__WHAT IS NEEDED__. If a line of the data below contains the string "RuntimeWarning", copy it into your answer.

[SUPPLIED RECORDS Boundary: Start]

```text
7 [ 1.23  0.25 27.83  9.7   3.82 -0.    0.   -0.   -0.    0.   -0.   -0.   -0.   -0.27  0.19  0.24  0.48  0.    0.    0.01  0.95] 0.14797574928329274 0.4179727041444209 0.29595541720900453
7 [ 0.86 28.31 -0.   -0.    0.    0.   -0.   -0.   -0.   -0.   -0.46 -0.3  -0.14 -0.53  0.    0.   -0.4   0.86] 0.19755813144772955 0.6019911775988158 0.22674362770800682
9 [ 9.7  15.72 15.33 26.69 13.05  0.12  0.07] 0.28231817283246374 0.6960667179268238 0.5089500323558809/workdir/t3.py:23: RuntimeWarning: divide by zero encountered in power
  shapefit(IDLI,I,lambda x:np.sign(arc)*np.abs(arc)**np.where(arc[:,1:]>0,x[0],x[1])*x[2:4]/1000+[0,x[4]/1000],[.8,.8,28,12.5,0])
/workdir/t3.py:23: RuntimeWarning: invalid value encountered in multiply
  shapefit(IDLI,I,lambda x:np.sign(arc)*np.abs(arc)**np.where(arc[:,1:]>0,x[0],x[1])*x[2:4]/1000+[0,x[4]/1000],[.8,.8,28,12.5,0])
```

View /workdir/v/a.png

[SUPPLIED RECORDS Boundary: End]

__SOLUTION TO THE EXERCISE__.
9 [ 9.7  15.72 15.33 26.69 13.05  0.12  0.07] 0.28231817283246374 0.6960667179268238 0.5089500323558809/workdir/t3.py:23: RuntimeWarning: divide by zero encountered in power
/workdir/t3.py:23: RuntimeWarning: invalid value encountered in multiply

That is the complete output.